Every time you buy lemons take one and zest in one tub juice in another freeze until you have enuf to make amount you use or for when you don’t have fresh or make lemoncello keeps ages will make great sauce
Would this be good putting over blueberry pies
Yes
Really liked the lemon sauce. I didn’t have orange juice, and used arrowroot in place of cornstarch. I usually make my lemon sauce with a cooked lemon pudding mix, that I thin down, this is easier and so lemony!
This is so delicious and very easy to make. My whole family loved it and wants more! I’m going to make a chocolate cake with coconut and mango buttercream with the lemon sauce as a filling. Thank you for the amazing recipe!
I’m so happy you liked it. Thanks for your kind words!
I can’t wait to try this- just wondering if I can keep this at room temperature or refrigerate this for a couple of hours. If I refrigerate it and it gets thick, is there some way that I can thin it a little bit? Thank you!

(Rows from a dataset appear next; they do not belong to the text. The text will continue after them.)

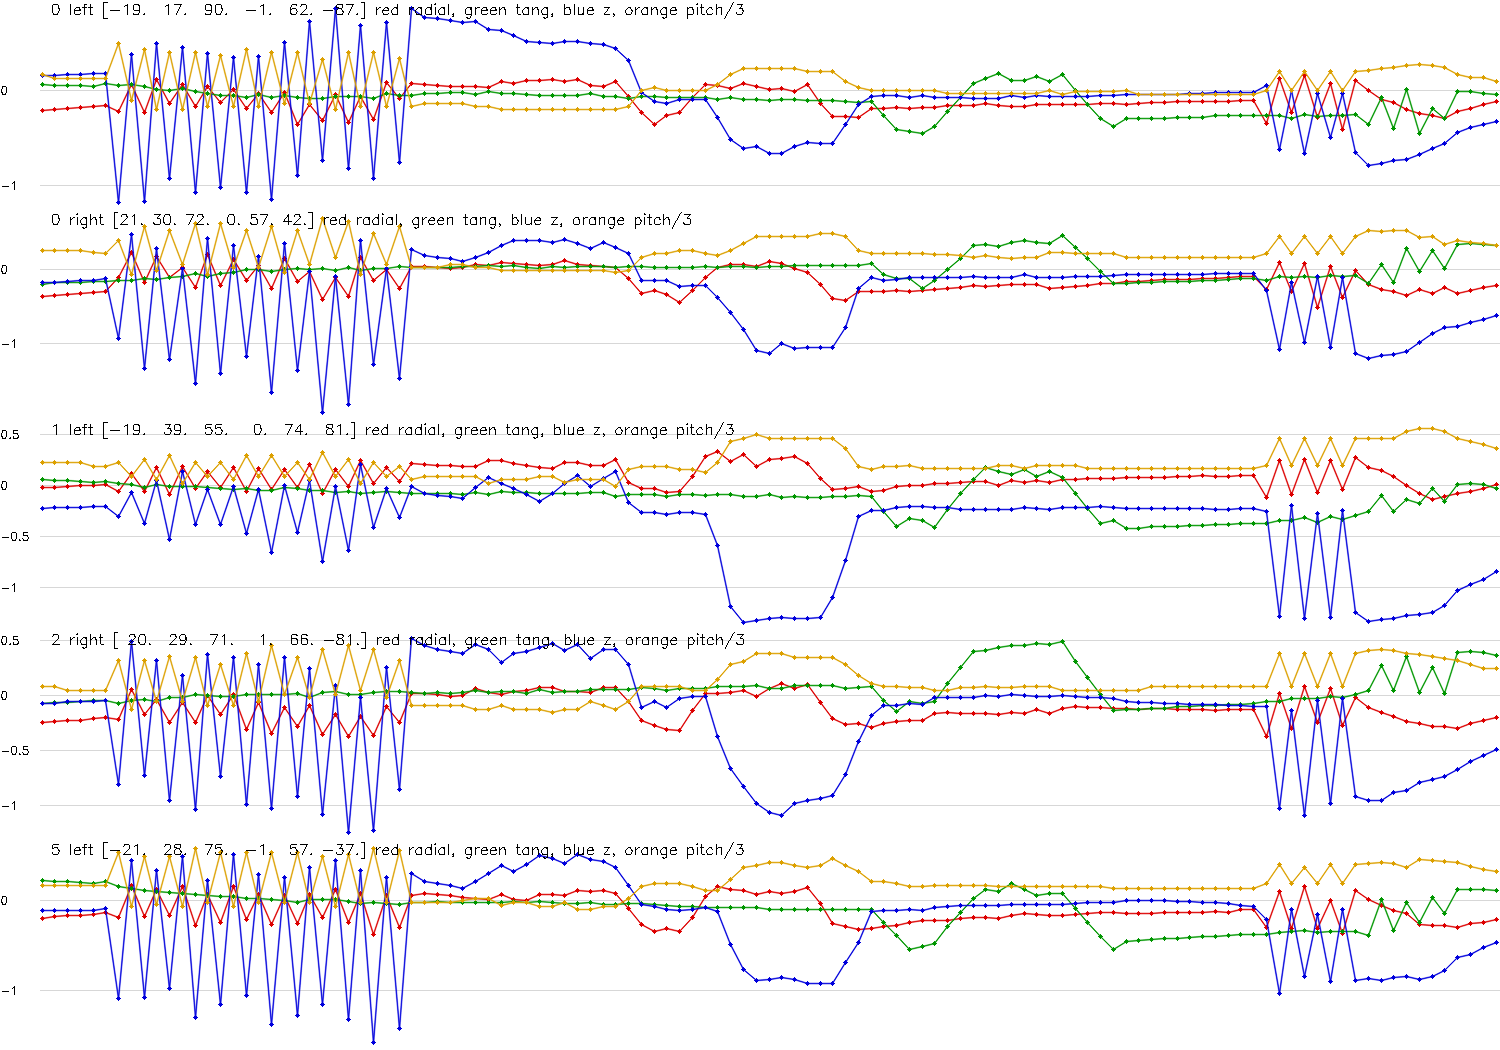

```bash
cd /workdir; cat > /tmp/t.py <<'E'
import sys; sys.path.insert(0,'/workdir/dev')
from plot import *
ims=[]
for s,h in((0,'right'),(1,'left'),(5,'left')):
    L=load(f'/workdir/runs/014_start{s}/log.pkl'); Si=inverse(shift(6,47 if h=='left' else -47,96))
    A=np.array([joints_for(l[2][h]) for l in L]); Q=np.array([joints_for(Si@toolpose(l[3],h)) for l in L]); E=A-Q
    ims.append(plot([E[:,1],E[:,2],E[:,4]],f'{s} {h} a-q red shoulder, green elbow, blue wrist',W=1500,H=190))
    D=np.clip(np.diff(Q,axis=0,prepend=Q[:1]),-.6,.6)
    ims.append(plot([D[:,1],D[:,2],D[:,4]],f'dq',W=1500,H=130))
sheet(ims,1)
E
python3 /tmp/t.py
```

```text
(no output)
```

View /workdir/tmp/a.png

Refrigerate and you can heat in the microwave
My mother always served lemon sauce with her warm gingerbread cake. Yumm
My use to make this when I was a kid and I am 59 now. She never put lemon zest or OJ in it and it turned out perfect. So if you do not have those 2 ingredients, no biggie it stills turns out so good. And a big NO to adding flour instead of startch. It is a sweet sauce not a gravy. The texture will be aweful.
Can you substitute corn starch for something else, like flour?
flour will thicken it but will leave it ‘milky’ looking not clear. Corn starch leaves it clear
Can the lemon one be served cold? Does it stay as good?